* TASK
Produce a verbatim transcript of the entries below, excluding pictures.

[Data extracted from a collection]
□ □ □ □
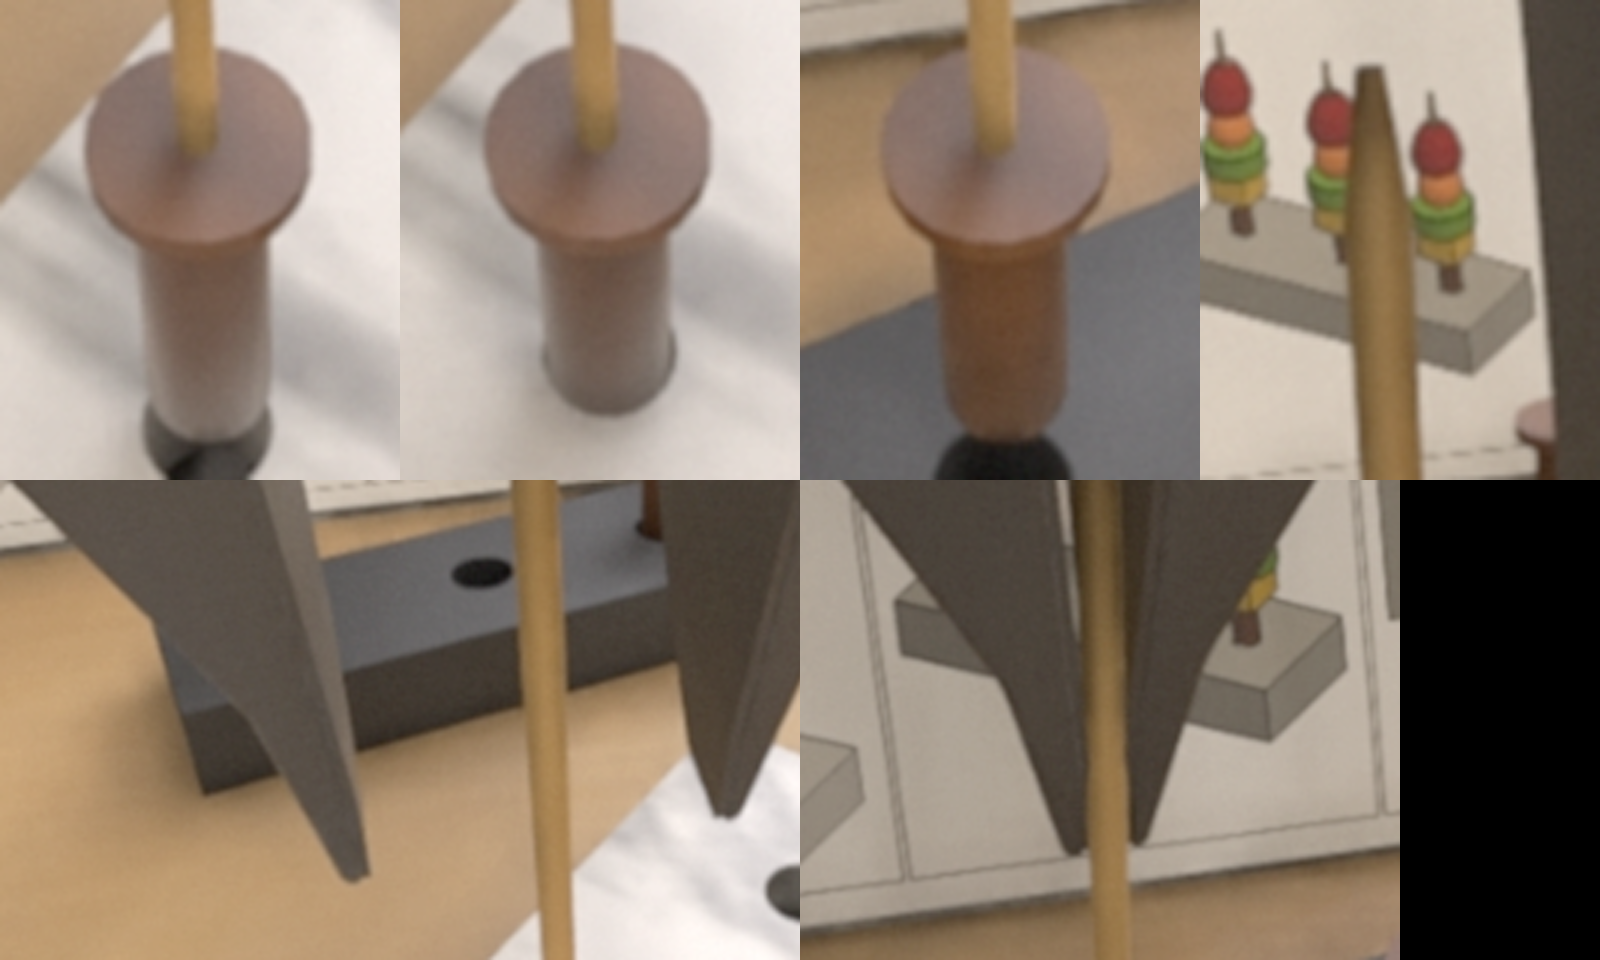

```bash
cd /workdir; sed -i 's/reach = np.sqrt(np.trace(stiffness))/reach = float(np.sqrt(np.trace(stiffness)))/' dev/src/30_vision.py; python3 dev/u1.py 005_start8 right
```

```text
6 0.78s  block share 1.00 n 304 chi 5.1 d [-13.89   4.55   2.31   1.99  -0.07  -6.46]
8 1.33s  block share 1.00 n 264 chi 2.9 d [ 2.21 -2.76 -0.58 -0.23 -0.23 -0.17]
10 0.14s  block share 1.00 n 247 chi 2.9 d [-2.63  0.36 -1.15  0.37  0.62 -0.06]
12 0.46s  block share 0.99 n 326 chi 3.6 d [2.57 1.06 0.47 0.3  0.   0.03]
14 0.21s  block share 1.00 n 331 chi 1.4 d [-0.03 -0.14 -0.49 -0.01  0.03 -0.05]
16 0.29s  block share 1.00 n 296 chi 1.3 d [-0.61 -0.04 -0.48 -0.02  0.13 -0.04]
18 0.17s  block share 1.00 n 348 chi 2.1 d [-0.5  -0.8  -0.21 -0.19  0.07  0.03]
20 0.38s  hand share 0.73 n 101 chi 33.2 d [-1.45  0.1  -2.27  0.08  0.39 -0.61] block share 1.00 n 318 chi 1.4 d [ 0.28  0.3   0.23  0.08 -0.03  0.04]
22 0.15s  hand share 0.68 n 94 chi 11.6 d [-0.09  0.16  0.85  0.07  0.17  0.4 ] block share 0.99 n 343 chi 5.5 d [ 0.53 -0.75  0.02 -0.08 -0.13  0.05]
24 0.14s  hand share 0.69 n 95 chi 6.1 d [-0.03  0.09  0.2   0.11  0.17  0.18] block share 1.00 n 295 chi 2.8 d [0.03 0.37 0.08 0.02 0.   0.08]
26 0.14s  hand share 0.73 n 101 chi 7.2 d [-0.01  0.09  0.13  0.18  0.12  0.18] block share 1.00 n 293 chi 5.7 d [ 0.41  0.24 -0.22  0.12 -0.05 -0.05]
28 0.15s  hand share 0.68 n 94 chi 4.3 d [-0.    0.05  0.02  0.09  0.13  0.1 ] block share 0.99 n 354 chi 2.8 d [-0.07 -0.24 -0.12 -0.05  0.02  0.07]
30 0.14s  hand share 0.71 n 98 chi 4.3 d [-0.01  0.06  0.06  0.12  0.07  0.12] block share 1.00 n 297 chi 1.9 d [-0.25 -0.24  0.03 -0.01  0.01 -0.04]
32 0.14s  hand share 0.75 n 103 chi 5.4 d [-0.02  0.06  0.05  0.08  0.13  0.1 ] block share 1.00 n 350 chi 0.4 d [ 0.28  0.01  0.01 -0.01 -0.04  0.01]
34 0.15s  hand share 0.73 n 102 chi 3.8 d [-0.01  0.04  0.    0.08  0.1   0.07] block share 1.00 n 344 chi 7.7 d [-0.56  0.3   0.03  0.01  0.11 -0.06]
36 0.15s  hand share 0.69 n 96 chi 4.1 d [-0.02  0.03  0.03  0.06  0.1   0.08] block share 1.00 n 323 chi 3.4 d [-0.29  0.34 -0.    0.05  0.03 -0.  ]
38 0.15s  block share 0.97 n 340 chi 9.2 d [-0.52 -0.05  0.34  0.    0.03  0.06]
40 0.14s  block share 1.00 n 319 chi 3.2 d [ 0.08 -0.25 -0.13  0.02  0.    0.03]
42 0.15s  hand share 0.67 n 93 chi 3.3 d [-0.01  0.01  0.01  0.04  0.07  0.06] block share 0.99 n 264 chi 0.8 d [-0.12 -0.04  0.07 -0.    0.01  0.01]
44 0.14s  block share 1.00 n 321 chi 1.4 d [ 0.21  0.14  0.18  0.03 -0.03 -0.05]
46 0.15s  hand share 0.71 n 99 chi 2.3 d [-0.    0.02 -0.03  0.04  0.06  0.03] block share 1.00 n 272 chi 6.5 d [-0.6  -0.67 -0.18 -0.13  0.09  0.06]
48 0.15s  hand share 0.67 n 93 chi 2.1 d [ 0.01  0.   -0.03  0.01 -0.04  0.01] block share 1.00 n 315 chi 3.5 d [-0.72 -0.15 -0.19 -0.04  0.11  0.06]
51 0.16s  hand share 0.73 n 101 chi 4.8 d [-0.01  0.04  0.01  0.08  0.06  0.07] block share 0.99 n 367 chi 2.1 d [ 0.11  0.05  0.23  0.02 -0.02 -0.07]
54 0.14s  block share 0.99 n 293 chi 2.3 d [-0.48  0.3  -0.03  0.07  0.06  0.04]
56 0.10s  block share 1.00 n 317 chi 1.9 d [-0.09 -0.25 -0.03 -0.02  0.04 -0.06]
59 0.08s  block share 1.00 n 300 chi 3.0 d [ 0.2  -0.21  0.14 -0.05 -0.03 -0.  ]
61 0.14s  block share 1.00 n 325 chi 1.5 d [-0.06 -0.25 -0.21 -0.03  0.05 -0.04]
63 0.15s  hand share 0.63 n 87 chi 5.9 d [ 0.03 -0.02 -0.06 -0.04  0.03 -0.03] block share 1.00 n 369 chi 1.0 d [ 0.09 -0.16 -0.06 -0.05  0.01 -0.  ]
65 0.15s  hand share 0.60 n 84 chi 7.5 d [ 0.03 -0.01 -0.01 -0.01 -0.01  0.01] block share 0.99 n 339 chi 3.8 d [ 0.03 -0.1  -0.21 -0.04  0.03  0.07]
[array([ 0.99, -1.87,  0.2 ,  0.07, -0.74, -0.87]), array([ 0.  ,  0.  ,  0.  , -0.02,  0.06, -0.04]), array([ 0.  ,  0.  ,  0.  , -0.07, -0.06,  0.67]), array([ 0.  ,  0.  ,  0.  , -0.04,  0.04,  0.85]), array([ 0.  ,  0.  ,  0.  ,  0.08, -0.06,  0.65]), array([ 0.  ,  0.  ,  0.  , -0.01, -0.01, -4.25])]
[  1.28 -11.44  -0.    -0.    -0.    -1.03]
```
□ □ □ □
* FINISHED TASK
```bash
cd /workdir; sed -i 's/reach = np.sqrt(np.trace(stiffness))/reach = float(np.sqrt(np.trace(stiffness)))/' dev/src/30_vision.py; python3 dev/u1.py 005_start8 right
```

```text
6 0.78s  block share 1.00 n 304 chi 5.1 d [-13.89   4.55   2.31   1.99  -0.07  -6.46]
8 1.33s  block share 1.00 n 264 chi 2.9 d [ 2.21 -2.76 -0.58 -0.23 -0.23 -0.17]
10 0.14s  block share 1.00 n 247 chi 2.9 d [-2.63  0.36 -1.15  0.37  0.62 -0.06]
12 0.46s  block share 0.99 n 326 chi 3.6 d [2.57 1.06 0.47 0.3  0.   0.03]
14 0.21s  block share 1.00 n 331 chi 1.4 d [-0.03 -0.14 -0.49 -0.01  0.03 -0.05]
16 0.29s  block share 1.00 n 296 chi 1.3 d [-0.61 -0.04 -0.48 -0.02  0.13 -0.04]
18 0.17s  block share 1.00 n 348 chi 2.1 d [-0.5  -0.8  -0.21 -0.19  0.07  0.03]
20 0.38s  hand share 0.73 n 101 chi 33.2 d [-1.45  0.1  -2.27  0.08  0.39 -0.61] block share 1.00 n 318 chi 1.4 d [ 0.28  0.3   0.23  0.08 -0.03  0.04]
22 0.15s  hand share 0.68 n 94 chi 11.6 d [-0.09  0.16  0.85  0.07  0.17  0.4 ] block share 0.99 n 343 chi 5.5 d [ 0.53 -0.75  0.02 -0.08 -0.13  0.05]
24 0.14s  hand share 0.69 n 95 chi 6.1 d [-0.03  0.09  0.2   0.11  0.17  0.18] block share 1.00 n 295 chi 2.8 d [0.03 0.37 0.08 0.02 0.   0.08]
26 0.14s  hand share 0.73 n 101 chi 7.2 d [-0.01  0.09  0.13  0.18  0.12  0.18] block share 1.00 n 293 chi 5.7 d [ 0.41  0.24 -0.22  0.12 -0.05 -0.05]
28 0.15s  hand share 0.68 n 94 chi 4.3 d [-0.    0.05  0.02  0.09  0.13  0.1 ] block share 0.99 n 354 chi 2.8 d [-0.07 -0.24 -0.12 -0.05  0.02  0.07]
30 0.14s  hand share 0.71 n 98 chi 4.3 d [-0.01  0.06  0.06  0.12  0.07  0.12] block share 1.00 n 297 chi 1.9 d [-0.25 -0.24  0.03 -0.01  0.01 -0.04]
32 0.14s  hand share 0.75 n 103 chi 5.4 d [-0.02  0.06  0.05  0.08  0.13  0.1 ] block share 1.00 n 350 chi 0.4 d [ 0.28  0.01  0.01 -0.01 -0.04  0.01]
34 0.15s  hand share 0.73 n 102 chi 3.8 d [-0.01  0.04  0.    0.08  0.1   0.07] block share 1.00 n 344 chi 7.7 d [-0.56  0.3   0.03  0.01  0.11 -0.06]
36 0.15s  hand share 0.69 n 96 chi 4.1 d [-0.02  0.03  0.03  0.06  0.1   0.08] block share 1.00 n 323 chi 3.4 d [-0.29  0.34 -0.    0.05  0.03 -0.  ]
38 0.15s  block share 0.97 n 340 chi 9.2 d [-0.52 -0.05  0.34  0.    0.03  0.06]
40 0.14s  block share 1.00 n 319 chi 3.2 d [ 0.08 -0.25 -0.13  0.02  0.    0.03]
42 0.15s  hand share 0.67 n 93 chi 3.3 d [-0.01  0.01  0.01  0.04  0.07  0.06] block share 0.99 n 264 chi 0.8 d [-0.12 -0.04  0.07 -0.    0.01  0.01]
44 0.14s  block share 1.00 n 321 chi 1.4 d [ 0.21  0.14  0.18  0.03 -0.03 -0.05]
46 0.15s  hand share 0.71 n 99 chi 2.3 d [-0.    0.02 -0.03  0.04  0.06  0.03] block share 1.00 n 272 chi 6.5 d [-0.6  -0.67 -0.18 -0.13  0.09  0.06]
48 0.15s  hand share 0.67 n 93 chi 2.1 d [ 0.01  0.   -0.03  0.01 -0.04  0.01] block share 1.00 n 315 chi 3.5 d [-0.72 -0.15 -0.19 -0.04  0.11  0.06]
51 0.16s  hand share 0.73 n 101 chi 4.8 d [-0.01  0.04  0.01  0.08  0.06  0.07] block share 0.99 n 367 chi 2.1 d [ 0.11  0.05  0.23  0.02 -0.02 -0.07]
54 0.14s  block share 0.99 n 293 chi 2.3 d [-0.48  0.3  -0.03  0.07  0.06  0.04]
56 0.10s  block share 1.00 n 317 chi 1.9 d [-0.09 -0.25 -0.03 -0.02  0.04 -0.06]
59 0.08s  block share 1.00 n 300 chi 3.0 d [ 0.2  -0.21  0.14 -0.05 -0.03 -0.  ]
61 0.14s  block share 1.00 n 325 chi 1.5 d [-0.06 -0.25 -0.21 -0.03  0.05 -0.04]
63 0.15s  hand share 0.63 n 87 chi 5.9 d [ 0.03 -0.02 -0.06 -0.04  0.03 -0.03] block share 1.00 n 369 chi 1.0 d [ 0.09 -0.16 -0.06 -0.05  0.01 -0.  ]
65 0.15s  hand share 0.60 n 84 chi 7.5 d [ 0.03 -0.01 -0.01 -0.01 -0.01  0.01] block share 0.99 n 339 chi 3.8 d [ 0.03 -0.1  -0.21 -0.04  0.03  0.07]
[array([ 0.99, -1.87,  0.2 ,  0.07, -0.74, -0.87]), array([ 0.  ,  0.  ,  0.  , -0.02,  0.06, -0.04]), array([ 0.  ,  0.  ,  0.  , -0.07, -0.06,  0.67]), array([ 0.  ,  0.  ,  0.  , -0.04,  0.04,  0.85]), array([ 0.  ,  0.  ,  0.  ,  0.08, -0.06,  0.65]), array([ 0.  ,  0.  ,  0.  , -0.01, -0.01, -4.25])]
[  1.28 -11.44  -0.    -0.    -0.    -1.03]
```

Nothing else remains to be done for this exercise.